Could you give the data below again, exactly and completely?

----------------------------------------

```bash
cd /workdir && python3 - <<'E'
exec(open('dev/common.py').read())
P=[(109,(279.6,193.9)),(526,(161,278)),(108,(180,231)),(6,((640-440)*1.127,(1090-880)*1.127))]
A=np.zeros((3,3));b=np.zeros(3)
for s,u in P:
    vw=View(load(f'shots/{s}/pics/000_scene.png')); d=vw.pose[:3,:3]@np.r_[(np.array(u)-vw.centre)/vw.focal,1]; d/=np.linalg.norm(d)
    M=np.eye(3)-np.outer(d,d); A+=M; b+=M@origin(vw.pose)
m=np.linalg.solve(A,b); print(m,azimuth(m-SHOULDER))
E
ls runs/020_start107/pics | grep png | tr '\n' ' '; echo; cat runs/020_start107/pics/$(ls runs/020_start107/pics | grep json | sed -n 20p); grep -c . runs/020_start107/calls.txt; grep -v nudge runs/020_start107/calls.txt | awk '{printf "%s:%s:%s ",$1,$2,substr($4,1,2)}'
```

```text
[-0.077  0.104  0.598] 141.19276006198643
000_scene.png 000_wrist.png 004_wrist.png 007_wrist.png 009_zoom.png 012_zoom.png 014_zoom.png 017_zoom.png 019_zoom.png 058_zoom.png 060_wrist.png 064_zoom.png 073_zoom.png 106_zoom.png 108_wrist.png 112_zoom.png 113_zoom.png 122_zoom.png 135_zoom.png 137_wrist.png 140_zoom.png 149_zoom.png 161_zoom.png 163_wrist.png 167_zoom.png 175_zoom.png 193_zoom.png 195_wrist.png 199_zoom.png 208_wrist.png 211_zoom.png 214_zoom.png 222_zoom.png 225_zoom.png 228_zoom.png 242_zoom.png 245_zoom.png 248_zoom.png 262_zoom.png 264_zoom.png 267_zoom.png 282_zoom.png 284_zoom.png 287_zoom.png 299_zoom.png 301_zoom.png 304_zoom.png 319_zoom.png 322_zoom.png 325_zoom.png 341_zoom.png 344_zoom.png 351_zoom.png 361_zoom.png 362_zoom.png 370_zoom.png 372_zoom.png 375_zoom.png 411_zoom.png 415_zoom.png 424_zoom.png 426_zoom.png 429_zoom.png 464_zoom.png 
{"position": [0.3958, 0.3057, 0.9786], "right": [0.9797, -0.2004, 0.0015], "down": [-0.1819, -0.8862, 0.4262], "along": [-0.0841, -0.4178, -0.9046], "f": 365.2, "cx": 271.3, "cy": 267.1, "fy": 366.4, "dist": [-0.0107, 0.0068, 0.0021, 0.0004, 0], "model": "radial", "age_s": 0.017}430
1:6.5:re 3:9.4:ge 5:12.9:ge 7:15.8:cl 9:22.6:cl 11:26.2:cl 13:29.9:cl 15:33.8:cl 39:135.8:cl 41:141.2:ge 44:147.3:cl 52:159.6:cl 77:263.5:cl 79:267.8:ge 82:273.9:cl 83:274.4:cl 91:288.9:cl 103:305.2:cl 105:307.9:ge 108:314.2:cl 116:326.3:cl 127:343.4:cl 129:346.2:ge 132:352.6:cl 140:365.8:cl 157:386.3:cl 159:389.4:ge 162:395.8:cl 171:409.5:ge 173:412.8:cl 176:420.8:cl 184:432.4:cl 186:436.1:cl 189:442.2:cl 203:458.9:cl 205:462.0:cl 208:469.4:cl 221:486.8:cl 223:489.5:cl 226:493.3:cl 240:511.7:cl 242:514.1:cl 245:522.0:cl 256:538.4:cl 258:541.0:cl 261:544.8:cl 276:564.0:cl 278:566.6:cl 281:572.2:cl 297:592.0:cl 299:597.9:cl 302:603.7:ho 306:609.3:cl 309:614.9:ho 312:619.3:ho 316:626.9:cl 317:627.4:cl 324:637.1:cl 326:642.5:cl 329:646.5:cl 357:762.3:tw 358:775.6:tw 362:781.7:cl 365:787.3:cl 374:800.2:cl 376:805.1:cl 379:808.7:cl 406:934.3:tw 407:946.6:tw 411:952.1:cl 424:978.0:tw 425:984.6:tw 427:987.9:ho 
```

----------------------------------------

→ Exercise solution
```bash
cd /workdir && python3 - <<'E'
exec(open('dev/common.py').read())
P=[(109,(279.6,193.9)),(526,(161,278)),(108,(180,231)),(6,((640-440)*1.127,(1090-880)*1.127))]
A=np.zeros((3,3));b=np.zeros(3)
for s,u in P:
    vw=View(load(f'shots/{s}/pics/000_scene.png')); d=vw.pose[:3,:3]@np.r_[(np.array(u)-vw.centre)/vw.focal,1]; d/=np.linalg.norm(d)
    M=np.eye(3)-np.outer(d,d); A+=M; b+=M@origin(vw.pose)
m=np.linalg.solve(A,b); print(m,azimuth(m-SHOULDER))
E
ls runs/020_start107/pics | grep png | tr '\n' ' '; echo; cat runs/020_start107/pics/$(ls runs/020_start107/pics | grep json | sed -n 20p); grep -c . runs/020_start107/calls.txt; grep -v nudge runs/020_start107/calls.txt | awk '{printf "%s:%s:%s ",$1,$2,substr($4,1,2)}'
```

```text
[-0.077  0.104  0.598] 141.19276006198643
000_scene.png 000_wrist.png 004_wrist.png 007_wrist.png 009_zoom.png 012_zoom.png 014_zoom.png 017_zoom.png 019_zoom.png 058_zoom.png 060_wrist.png 064_zoom.png 073_zoom.png 106_zoom.png 108_wrist.png 112_zoom.png 113_zoom.png 122_zoom.png 135_zoom.png 137_wrist.png 140_zoom.png 149_zoom.png 161_zoom.png 163_wrist.png 167_zoom.png 175_zoom.png 193_zoom.png 195_wrist.png 199_zoom.png 208_wrist.png 211_zoom.png 214_zoom.png 222_zoom.png 225_zoom.png 228_zoom.png 242_zoom.png 245_zoom.png 248_zoom.png 262_zoom.png 264_zoom.png 267_zoom.png 282_zoom.png 284_zoom.png 287_zoom.png 299_zoom.png 301_zoom.png 304_zoom.png 319_zoom.png 322_zoom.png 325_zoom.png 341_zoom.png 344_zoom.png 351_zoom.png 361_zoom.png 362_zoom.png 370_zoom.png 372_zoom.png 375_zoom.png 411_zoom.png 415_zoom.png 424_zoom.png 426_zoom.png 429_zoom.png 464_zoom.png 
{"position": [0.3958, 0.3057, 0.9786], "right": [0.9797, -0.2004, 0.0015], "down": [-0.1819, -0.8862, 0.4262], "along": [-0.0841, -0.4178, -0.9046], "f": 365.2, "cx": 271.3, "cy": 267.1, "fy": 366.4, "dist": [-0.0107, 0.0068, 0.0021, 0.0004, 0], "model": "radial", "age_s": 0.017}430
1:6.5:re 3:9.4:ge 5:12.9:ge 7:15.8:cl 9:22.6:cl 11:26.2:cl 13:29.9:cl 15:33.8:cl 39:135.8:cl 41:141.2:ge 44:147.3:cl 52:159.6:cl 77:263.5:cl 79:267.8:ge 82:273.9:cl 83:274.4:cl 91:288.9:cl 103:305.2:cl 105:307.9:ge 108:314.2:cl 116:326.3:cl 127:343.4:cl 129:346.2:ge 132:352.6:cl 140:365.8:cl 157:386.3:cl 159:389.4:ge 162:395.8:cl 171:409.5:ge 173:412.8:cl 176:420.8:cl 184:432.4:cl 186:436.1:cl 189:442.2:cl 203:458.9:cl 205:462.0:cl 208:469.4:cl 221:486.8:cl 223:489.5:cl 226:493.3:cl 240:511.7:cl 242:514.1:cl 245:522.0:cl 256:538.4:cl 258:541.0:cl 261:544.8:cl 276:564.0:cl 278:566.6:cl 281:572.2:cl 297:592.0:cl 299:597.9:cl 302:603.7:ho 306:609.3:cl 309:614.9:ho 312:619.3:ho 316:626.9:cl 317:627.4:cl 324:637.1:cl 326:642.5:cl 329:646.5:cl 357:762.3:tw 358:775.6:tw 362:781.7:cl 365:787.3:cl 374:800.2:cl 376:805.1:cl 379:808.7:cl 406:934.3:tw 407:946.6:tw 411:952.1:cl 424:978.0:tw 425:984.6:tw 427:987.9:ho 
```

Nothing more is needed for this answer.